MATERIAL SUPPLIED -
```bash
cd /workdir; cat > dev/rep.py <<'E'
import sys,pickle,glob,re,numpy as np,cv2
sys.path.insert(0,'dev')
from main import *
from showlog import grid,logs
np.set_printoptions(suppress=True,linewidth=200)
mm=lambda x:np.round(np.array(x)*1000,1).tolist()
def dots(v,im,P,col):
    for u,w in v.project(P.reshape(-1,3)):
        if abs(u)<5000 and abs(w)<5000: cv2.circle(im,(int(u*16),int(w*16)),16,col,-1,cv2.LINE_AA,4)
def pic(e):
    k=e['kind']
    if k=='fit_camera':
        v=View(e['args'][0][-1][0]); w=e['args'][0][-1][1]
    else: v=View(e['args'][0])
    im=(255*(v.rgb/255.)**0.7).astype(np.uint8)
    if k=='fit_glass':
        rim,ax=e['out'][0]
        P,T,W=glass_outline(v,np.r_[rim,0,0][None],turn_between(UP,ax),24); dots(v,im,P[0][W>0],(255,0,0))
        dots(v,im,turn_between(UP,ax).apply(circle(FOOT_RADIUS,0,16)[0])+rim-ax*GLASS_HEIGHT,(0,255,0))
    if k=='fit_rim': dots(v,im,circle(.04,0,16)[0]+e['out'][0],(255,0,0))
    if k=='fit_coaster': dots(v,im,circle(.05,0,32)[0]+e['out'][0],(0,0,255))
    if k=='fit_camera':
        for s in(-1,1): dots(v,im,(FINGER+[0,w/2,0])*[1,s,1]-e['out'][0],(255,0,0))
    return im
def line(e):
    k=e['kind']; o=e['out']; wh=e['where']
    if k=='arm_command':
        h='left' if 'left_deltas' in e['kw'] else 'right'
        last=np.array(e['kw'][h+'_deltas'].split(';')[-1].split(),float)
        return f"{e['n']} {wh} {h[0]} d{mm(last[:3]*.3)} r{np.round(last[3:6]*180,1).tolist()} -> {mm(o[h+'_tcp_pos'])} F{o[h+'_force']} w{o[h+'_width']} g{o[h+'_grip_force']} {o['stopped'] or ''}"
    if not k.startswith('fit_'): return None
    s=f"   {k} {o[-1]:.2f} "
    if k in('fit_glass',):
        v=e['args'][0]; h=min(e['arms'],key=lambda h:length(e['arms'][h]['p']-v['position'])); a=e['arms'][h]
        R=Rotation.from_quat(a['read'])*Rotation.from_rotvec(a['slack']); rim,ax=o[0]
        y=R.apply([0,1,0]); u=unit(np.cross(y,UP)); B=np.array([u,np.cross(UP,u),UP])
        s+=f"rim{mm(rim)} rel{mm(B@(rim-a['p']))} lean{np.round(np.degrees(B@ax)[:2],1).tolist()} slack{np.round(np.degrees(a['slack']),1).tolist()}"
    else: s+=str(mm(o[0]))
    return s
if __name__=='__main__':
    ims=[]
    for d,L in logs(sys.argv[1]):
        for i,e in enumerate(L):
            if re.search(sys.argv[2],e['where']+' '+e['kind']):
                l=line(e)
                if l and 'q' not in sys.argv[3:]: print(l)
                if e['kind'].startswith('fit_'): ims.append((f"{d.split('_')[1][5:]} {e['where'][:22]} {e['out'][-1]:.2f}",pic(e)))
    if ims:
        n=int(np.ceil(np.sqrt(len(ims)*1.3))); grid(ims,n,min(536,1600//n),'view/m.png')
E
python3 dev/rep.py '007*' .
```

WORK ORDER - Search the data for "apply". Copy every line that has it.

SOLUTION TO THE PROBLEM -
        dots(v,im,turn_between(UP,ax).apply(circle(FOOT_RADIUS,0,16)[0])+rim-ax*GLASS_HEIGHT,(0,255,0))
        y=R.apply([0,1,0]); u=unit(np.cross(y,UP)); B=np.array([u,np.cross(UP,u),UP])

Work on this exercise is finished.